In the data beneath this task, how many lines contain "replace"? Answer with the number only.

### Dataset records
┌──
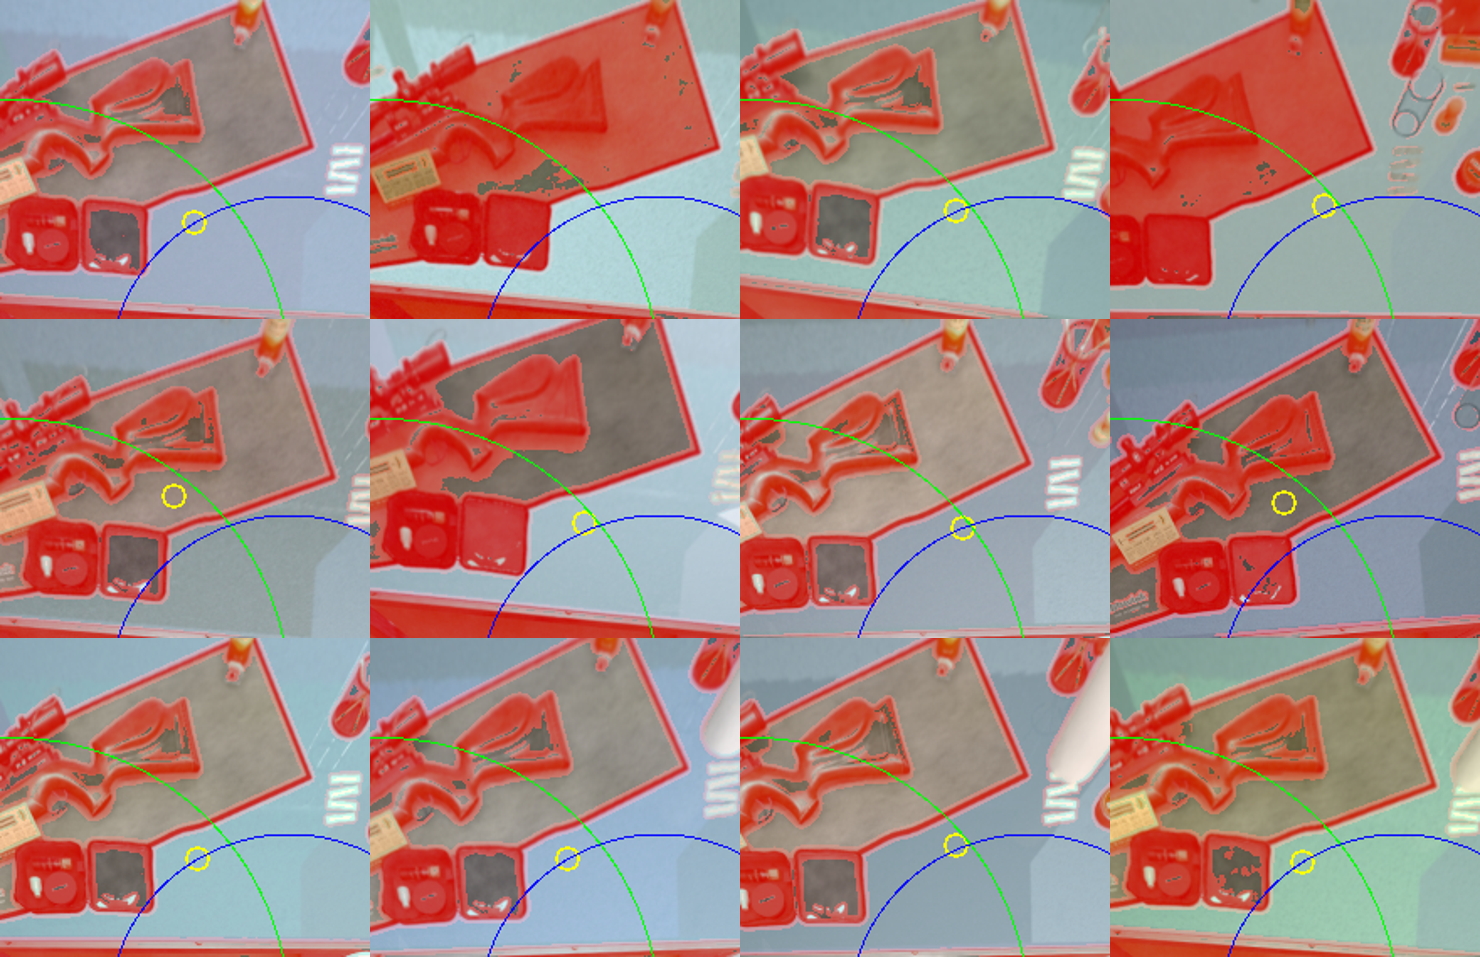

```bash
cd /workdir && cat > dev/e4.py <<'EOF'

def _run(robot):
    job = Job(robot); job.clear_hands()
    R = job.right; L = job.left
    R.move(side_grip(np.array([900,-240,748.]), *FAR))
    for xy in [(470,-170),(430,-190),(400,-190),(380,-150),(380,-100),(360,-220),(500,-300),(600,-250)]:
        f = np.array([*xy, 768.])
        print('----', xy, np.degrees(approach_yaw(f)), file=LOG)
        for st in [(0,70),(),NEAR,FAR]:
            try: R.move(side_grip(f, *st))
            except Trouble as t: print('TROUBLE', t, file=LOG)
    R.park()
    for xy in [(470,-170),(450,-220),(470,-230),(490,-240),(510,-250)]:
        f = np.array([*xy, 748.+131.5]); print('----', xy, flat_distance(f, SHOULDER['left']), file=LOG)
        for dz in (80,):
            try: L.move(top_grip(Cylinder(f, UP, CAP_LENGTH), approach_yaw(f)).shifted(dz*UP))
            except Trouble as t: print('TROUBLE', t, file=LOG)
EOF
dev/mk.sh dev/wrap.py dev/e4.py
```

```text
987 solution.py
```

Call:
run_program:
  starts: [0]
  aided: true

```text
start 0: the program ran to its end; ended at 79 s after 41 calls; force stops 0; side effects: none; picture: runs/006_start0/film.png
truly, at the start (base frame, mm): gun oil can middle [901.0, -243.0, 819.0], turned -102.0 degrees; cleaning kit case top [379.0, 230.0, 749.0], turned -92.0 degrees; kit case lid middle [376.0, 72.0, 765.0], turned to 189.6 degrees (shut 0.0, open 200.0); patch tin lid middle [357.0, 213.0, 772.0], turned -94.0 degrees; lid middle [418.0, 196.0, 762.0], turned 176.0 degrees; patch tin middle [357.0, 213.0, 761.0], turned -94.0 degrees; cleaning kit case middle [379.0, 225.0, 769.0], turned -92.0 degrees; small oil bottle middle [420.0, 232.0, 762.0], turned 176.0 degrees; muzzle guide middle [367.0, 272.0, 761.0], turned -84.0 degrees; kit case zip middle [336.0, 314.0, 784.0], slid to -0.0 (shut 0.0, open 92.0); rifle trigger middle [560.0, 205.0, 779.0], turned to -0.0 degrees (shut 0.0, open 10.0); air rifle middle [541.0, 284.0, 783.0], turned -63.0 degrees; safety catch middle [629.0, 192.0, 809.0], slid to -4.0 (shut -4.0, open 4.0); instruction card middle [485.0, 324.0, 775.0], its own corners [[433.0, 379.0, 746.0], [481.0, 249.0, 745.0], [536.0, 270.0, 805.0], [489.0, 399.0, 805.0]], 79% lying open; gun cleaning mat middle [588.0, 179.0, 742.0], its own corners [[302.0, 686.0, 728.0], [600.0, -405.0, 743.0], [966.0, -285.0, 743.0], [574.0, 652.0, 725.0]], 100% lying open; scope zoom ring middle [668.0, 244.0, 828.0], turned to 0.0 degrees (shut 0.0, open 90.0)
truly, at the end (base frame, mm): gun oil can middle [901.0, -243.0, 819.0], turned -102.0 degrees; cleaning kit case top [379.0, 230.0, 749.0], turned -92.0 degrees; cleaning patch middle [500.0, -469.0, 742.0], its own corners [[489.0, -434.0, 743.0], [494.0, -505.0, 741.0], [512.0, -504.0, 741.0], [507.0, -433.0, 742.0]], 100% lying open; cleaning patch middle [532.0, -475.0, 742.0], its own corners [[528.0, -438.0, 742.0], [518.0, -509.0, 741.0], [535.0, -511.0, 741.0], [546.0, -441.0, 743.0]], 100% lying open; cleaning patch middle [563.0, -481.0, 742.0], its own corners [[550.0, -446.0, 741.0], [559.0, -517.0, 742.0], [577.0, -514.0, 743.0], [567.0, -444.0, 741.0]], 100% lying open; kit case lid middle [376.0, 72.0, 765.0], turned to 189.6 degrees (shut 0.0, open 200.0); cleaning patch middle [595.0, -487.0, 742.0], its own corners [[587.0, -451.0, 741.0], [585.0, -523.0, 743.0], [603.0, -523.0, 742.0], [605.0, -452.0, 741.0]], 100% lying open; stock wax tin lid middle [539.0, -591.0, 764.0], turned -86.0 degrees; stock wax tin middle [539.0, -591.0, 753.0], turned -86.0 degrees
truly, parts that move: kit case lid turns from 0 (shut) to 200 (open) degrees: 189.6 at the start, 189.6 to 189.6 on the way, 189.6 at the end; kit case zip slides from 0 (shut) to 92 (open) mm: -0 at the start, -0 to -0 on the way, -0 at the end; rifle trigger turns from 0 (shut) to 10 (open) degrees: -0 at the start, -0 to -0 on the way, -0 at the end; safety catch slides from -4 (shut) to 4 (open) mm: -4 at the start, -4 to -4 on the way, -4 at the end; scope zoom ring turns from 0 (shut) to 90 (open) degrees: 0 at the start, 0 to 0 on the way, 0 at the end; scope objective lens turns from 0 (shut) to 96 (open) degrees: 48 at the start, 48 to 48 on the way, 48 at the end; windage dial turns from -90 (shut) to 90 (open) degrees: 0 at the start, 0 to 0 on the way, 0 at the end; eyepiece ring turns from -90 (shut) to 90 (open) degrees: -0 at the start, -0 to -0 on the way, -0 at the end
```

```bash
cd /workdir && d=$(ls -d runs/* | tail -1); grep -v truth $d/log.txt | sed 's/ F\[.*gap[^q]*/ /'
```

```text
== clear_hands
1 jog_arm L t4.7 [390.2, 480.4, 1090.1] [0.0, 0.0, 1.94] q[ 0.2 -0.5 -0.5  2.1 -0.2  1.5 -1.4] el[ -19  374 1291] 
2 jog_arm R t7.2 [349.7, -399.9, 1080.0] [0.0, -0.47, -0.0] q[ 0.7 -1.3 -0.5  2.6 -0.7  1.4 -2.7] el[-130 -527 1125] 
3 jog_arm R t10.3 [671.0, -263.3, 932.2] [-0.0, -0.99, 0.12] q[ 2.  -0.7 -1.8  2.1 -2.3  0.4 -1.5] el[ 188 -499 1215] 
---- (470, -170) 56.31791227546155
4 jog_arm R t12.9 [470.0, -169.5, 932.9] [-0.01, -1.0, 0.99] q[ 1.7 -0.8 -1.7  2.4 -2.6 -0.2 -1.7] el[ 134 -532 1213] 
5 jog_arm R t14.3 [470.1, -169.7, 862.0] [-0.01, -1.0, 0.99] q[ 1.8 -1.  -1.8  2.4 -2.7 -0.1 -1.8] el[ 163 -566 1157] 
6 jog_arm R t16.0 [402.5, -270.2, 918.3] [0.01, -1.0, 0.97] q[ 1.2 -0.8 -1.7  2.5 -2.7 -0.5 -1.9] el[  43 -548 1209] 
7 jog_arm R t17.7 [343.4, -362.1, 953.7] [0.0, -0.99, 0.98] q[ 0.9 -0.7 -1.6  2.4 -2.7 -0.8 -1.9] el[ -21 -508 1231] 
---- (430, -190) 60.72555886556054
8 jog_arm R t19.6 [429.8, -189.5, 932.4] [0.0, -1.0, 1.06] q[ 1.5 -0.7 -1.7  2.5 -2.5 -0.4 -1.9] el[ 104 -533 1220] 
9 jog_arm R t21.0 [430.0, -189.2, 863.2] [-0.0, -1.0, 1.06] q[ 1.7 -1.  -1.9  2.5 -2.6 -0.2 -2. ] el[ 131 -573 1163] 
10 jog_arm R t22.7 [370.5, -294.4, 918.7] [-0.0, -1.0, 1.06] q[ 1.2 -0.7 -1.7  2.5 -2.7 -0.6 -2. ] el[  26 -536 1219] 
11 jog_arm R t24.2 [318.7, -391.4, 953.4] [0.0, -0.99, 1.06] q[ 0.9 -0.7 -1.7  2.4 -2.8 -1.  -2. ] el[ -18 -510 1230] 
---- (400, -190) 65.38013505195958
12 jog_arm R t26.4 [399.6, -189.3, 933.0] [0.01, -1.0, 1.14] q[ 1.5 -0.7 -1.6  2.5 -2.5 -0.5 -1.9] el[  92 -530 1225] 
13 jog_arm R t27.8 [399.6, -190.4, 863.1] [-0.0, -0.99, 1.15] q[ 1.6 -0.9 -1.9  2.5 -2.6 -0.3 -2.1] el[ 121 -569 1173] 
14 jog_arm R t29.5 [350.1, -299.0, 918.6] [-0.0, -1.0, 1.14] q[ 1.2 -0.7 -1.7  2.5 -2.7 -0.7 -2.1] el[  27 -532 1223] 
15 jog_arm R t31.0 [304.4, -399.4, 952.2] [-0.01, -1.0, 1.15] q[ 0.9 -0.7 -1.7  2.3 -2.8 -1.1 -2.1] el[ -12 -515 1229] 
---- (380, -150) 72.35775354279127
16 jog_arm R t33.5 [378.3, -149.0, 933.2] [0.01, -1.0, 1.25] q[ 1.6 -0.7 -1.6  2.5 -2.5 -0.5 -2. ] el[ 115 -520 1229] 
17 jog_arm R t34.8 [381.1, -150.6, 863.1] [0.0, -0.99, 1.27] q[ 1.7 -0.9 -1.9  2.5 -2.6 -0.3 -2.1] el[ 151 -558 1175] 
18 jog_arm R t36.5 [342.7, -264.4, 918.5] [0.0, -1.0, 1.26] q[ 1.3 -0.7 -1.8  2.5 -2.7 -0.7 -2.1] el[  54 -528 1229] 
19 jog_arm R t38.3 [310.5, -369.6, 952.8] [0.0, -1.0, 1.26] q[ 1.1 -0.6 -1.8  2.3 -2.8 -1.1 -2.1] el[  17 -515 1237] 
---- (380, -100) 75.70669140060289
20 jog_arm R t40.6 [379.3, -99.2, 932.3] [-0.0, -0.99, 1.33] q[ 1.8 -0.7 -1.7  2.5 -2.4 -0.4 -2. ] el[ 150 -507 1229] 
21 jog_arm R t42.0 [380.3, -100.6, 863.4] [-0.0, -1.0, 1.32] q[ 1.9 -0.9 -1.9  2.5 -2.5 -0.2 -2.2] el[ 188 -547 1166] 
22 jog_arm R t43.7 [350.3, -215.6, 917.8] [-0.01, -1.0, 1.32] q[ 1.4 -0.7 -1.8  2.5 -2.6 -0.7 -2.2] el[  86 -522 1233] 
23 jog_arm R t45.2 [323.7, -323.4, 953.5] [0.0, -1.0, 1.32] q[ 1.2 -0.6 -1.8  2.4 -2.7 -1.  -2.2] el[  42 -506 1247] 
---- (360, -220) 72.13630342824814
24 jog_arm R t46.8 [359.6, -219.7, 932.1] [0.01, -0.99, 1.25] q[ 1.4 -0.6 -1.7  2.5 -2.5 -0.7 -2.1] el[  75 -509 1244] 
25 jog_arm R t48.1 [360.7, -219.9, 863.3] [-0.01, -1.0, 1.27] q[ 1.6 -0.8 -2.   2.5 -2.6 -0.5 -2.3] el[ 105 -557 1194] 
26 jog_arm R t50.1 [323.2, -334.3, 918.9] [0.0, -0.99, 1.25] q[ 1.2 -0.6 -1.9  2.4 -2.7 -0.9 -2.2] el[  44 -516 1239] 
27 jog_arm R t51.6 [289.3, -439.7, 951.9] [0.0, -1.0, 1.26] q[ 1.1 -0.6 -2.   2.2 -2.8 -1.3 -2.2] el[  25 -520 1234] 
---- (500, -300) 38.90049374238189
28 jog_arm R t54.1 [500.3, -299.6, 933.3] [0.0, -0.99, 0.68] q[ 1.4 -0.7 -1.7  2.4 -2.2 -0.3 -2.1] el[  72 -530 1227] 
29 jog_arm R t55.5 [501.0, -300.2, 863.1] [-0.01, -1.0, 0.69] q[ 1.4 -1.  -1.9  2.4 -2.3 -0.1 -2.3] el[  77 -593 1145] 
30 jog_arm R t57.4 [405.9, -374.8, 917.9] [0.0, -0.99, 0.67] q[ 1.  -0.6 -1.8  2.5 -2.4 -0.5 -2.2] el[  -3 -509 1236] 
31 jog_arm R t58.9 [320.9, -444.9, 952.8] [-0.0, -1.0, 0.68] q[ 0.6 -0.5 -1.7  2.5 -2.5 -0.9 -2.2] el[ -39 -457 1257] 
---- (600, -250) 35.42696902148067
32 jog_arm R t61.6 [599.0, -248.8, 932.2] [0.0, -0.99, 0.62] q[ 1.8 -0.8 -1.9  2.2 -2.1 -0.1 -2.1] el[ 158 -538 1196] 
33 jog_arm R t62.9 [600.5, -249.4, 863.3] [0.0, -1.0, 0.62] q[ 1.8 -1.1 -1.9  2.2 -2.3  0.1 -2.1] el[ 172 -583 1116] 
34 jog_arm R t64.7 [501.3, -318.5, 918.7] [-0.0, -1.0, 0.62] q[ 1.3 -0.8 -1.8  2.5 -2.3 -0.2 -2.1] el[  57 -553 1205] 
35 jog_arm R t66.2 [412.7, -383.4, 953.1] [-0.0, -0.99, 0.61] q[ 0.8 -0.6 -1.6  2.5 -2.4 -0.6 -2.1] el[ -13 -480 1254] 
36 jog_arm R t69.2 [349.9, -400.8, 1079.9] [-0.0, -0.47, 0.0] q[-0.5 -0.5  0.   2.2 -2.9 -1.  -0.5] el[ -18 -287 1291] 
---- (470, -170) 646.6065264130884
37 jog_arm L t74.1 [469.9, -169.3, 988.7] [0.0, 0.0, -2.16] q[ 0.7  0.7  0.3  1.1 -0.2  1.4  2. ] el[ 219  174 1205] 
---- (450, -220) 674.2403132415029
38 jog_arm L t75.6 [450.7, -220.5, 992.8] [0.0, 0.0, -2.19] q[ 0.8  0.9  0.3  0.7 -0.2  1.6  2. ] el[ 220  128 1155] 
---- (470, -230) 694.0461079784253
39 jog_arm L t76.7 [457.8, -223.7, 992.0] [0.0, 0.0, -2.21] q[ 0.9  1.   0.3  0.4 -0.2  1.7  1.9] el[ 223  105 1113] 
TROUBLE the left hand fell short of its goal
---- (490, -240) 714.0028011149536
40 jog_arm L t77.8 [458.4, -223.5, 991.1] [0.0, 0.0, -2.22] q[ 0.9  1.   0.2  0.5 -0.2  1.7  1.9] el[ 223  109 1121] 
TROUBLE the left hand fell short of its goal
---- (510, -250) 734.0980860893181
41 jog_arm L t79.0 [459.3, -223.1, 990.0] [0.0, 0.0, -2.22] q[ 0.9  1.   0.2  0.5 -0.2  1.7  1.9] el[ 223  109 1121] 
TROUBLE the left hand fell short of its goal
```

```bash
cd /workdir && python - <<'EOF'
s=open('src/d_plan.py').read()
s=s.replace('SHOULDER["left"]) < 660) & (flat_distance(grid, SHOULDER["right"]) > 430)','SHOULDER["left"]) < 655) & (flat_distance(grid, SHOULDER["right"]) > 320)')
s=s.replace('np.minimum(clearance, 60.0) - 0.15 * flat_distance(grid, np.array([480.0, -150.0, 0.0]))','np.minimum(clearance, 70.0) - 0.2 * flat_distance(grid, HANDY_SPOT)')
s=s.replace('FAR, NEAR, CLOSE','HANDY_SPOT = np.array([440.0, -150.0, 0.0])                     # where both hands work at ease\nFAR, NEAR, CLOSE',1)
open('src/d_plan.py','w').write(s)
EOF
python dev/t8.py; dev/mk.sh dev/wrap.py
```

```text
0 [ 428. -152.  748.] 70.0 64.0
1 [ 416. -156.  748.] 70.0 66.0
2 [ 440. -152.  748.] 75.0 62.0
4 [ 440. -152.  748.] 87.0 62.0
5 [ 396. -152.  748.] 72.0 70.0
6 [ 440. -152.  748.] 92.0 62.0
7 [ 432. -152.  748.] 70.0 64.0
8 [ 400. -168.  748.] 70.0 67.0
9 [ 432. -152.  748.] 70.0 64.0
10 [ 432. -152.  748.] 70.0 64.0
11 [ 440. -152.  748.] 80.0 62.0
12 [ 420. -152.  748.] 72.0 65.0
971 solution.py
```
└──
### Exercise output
3